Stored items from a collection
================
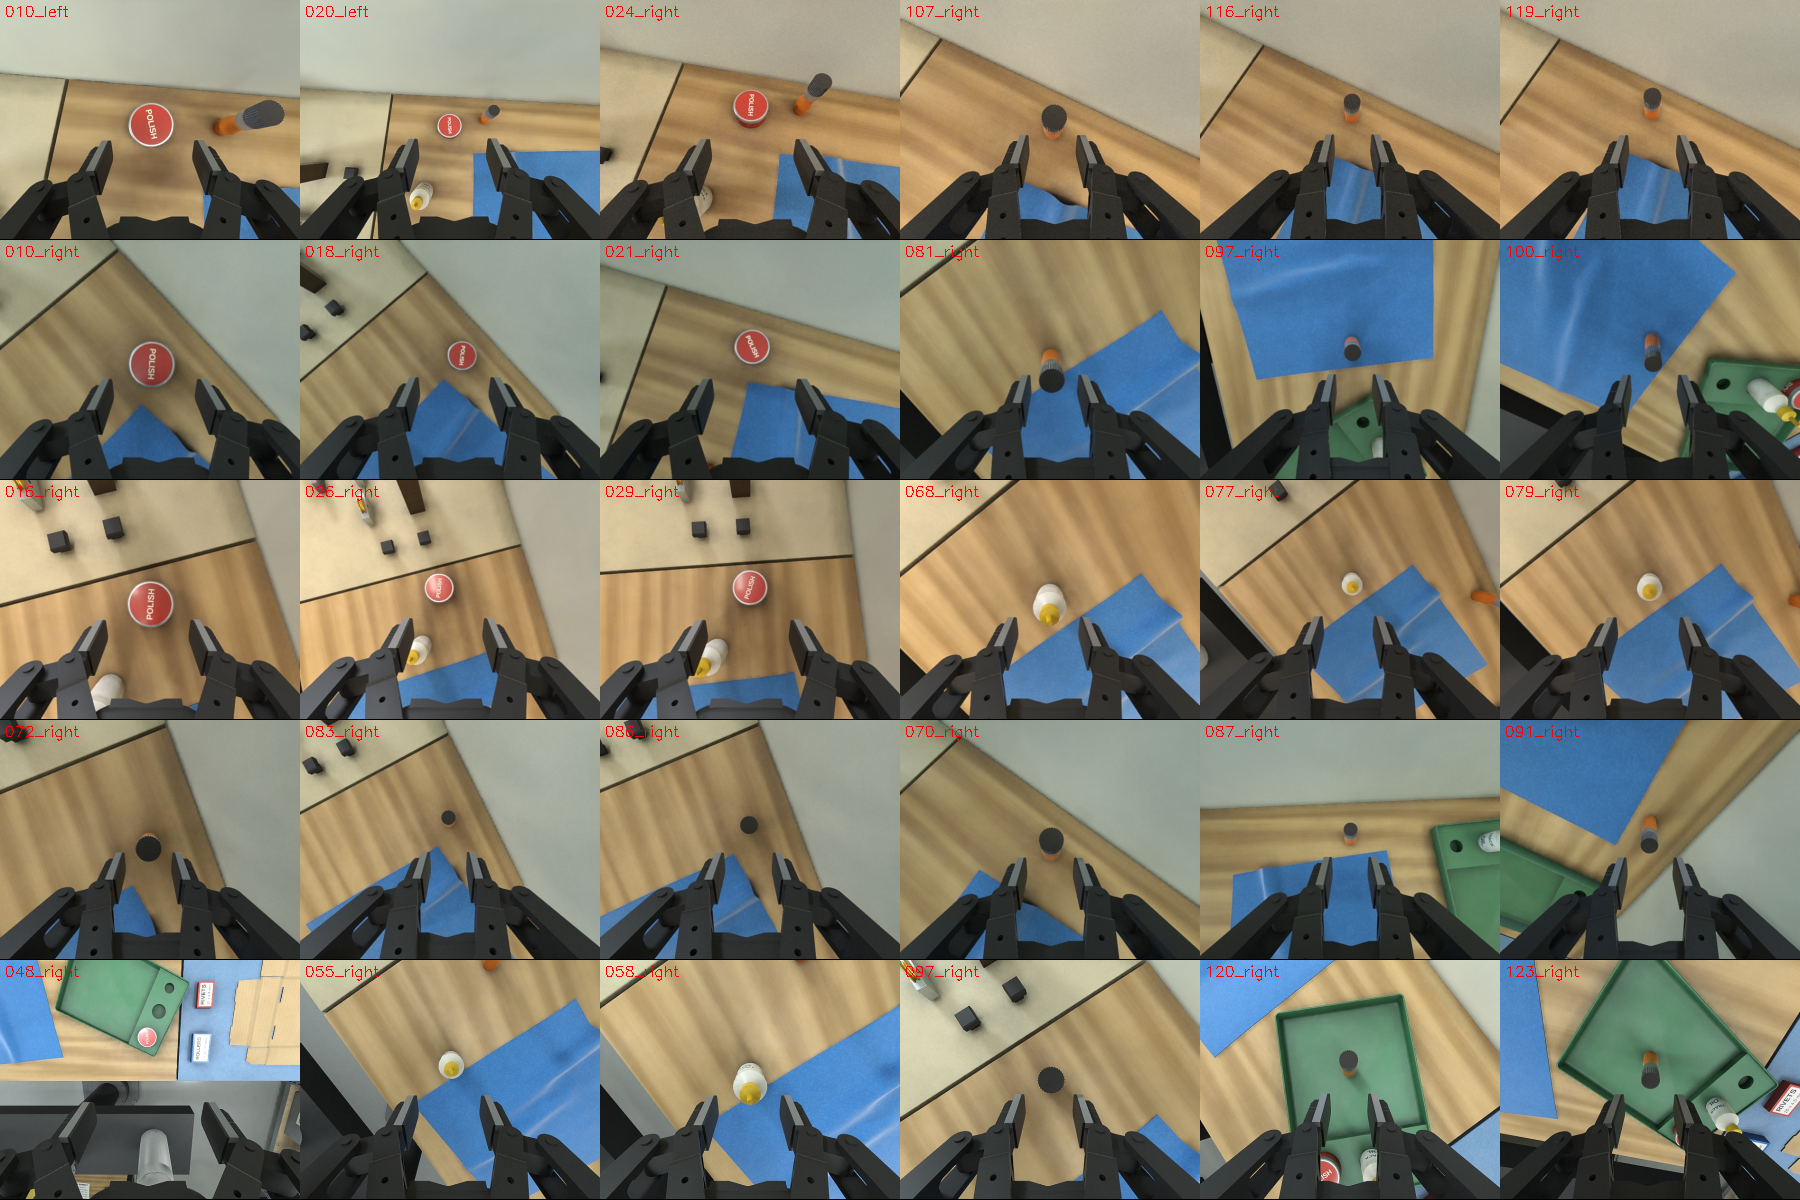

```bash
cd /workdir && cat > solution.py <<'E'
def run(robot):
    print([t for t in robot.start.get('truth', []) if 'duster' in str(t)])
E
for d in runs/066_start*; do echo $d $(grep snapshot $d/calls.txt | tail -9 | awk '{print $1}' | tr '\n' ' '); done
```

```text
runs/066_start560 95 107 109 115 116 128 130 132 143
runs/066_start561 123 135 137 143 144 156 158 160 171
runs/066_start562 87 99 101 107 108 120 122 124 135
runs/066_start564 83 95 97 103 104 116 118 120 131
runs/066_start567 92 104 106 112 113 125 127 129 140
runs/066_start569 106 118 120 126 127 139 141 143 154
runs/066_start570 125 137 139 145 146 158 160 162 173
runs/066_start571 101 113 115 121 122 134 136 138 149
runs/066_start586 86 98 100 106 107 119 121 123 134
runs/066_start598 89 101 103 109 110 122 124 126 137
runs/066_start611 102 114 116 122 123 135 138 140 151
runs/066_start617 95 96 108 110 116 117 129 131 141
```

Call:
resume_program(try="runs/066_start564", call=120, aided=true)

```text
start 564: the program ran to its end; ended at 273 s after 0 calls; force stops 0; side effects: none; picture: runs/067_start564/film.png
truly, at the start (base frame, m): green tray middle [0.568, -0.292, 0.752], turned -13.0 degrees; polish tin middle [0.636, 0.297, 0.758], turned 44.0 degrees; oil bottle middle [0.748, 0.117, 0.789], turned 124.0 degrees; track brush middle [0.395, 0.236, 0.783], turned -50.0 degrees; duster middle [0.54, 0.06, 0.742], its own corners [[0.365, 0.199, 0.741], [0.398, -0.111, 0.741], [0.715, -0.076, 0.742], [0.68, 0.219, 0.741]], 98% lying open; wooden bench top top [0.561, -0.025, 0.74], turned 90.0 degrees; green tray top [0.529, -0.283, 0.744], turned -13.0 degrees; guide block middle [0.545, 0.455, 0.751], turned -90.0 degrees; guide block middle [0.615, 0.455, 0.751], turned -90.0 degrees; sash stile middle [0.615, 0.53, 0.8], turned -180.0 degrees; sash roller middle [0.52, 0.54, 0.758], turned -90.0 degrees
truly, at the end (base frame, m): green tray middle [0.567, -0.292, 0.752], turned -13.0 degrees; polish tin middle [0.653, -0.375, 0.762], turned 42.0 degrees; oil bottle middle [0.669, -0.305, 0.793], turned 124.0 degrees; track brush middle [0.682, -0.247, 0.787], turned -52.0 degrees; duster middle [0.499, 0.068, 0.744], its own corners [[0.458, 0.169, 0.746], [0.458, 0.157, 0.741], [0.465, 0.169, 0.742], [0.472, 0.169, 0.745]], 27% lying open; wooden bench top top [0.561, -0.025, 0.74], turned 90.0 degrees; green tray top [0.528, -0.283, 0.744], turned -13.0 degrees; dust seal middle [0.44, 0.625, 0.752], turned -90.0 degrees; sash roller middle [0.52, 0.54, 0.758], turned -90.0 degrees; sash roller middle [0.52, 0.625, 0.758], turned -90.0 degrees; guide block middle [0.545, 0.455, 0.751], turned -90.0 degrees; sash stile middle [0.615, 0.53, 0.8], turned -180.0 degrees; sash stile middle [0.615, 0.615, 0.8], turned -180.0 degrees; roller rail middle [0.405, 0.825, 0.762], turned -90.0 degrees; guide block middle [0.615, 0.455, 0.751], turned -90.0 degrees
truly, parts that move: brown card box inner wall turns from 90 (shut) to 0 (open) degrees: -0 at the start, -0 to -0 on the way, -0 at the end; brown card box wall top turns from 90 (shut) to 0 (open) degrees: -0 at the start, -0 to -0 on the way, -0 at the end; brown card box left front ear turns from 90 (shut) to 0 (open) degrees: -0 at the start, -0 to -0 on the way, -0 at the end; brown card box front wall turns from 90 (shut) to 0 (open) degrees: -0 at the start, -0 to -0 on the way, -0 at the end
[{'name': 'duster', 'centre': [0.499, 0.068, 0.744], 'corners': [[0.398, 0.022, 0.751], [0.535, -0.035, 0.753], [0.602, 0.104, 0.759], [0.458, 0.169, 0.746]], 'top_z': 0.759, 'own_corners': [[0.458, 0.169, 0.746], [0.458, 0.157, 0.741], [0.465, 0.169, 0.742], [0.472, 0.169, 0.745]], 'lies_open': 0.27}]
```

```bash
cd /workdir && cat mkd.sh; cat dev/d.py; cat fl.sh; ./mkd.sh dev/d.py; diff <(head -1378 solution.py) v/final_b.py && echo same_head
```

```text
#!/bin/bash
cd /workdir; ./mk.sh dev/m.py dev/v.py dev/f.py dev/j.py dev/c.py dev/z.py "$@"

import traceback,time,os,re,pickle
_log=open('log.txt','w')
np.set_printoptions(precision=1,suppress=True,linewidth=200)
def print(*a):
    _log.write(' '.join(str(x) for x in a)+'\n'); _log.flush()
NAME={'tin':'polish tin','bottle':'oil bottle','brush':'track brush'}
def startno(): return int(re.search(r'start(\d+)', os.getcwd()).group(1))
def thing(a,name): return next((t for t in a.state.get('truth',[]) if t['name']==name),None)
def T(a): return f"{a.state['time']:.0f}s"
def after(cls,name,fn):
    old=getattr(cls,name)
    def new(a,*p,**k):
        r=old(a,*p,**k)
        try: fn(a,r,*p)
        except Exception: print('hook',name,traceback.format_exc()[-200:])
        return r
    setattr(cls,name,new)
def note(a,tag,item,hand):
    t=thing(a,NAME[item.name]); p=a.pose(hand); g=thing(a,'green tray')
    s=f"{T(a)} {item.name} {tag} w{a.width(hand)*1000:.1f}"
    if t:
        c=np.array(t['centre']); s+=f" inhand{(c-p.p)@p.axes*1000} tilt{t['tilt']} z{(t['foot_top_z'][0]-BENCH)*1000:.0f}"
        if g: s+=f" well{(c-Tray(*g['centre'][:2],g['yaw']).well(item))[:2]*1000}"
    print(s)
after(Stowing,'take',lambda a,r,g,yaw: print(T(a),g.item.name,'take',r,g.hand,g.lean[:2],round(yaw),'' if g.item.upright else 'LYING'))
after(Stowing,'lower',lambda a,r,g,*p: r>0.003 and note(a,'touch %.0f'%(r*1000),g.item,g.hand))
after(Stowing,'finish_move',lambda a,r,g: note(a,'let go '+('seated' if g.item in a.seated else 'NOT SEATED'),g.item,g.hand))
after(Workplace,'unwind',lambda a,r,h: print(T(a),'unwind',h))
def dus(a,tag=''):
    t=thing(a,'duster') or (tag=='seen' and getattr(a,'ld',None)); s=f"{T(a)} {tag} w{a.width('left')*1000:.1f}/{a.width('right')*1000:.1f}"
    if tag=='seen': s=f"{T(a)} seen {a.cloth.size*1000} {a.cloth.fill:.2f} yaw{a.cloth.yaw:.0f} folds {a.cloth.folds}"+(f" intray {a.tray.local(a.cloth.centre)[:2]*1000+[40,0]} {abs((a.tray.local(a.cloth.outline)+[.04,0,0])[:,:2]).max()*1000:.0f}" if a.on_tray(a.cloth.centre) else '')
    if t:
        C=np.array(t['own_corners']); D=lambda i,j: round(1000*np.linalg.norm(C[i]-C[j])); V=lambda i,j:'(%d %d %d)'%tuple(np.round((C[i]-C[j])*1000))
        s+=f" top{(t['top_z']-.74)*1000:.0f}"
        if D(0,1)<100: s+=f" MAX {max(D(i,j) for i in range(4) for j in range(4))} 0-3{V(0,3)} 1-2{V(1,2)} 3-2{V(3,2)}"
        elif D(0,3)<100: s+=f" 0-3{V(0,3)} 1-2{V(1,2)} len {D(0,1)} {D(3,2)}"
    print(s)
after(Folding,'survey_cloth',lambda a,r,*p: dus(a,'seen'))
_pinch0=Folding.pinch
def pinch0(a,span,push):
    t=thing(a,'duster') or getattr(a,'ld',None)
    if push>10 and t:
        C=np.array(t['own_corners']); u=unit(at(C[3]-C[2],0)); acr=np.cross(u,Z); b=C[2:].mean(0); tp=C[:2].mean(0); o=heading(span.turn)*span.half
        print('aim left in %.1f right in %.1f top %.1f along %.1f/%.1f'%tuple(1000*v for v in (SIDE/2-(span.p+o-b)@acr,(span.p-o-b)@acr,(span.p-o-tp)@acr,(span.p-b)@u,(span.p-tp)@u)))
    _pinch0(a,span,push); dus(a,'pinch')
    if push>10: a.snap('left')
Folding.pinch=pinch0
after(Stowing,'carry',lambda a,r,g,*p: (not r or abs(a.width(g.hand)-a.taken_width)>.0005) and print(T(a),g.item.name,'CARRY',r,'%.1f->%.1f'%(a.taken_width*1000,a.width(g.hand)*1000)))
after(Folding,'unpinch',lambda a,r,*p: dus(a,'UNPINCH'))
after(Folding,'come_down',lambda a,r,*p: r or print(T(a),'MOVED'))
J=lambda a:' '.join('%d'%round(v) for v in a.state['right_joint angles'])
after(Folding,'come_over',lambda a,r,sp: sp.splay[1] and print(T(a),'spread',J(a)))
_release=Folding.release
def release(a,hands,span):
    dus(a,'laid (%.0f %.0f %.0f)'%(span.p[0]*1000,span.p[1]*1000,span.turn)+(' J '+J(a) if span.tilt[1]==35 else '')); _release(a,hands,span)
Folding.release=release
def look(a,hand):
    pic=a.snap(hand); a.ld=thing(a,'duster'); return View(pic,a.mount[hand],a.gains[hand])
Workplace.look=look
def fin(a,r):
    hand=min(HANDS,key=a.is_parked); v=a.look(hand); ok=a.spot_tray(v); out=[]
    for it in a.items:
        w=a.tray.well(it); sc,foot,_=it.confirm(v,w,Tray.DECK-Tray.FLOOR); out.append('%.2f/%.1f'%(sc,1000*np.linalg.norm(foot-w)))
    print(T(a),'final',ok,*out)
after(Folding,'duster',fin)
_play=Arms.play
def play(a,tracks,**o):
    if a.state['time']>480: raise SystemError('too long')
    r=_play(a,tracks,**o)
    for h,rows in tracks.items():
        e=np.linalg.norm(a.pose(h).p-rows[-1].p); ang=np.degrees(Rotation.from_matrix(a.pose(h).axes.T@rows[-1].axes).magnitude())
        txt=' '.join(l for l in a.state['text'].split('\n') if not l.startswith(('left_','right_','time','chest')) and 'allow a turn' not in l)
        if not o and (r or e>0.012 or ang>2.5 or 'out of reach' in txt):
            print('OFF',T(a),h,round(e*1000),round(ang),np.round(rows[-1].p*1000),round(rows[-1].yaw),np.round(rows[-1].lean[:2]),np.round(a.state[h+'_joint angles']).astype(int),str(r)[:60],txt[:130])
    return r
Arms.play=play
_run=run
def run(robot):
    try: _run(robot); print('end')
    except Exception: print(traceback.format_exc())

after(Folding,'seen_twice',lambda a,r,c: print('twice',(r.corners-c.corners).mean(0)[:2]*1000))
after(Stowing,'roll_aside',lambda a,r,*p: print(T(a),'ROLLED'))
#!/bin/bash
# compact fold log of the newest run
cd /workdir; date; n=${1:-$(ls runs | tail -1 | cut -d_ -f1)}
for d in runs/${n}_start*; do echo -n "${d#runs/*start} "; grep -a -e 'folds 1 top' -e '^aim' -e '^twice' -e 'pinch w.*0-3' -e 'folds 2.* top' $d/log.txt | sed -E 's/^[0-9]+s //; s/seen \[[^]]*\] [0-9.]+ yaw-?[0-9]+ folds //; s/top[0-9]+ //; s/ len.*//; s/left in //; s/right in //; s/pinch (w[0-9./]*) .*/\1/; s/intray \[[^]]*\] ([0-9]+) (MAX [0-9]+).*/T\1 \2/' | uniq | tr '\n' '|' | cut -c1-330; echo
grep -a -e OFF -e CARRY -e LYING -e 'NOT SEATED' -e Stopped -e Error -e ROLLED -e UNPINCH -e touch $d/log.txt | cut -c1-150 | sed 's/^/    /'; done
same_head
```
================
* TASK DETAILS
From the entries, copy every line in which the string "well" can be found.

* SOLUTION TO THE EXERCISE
        if g: s+=f" well{(c-Tray(*g['centre'][:2],g['yaw']).well(item))[:2]*1000}"
        w=a.tray.well(it); sc,foot,_=it.confirm(v,w,Tray.DECK-Tray.FLOOR); out.append('%.2f/%.1f'%(sc,1000*np.linalg.norm(foot-w)))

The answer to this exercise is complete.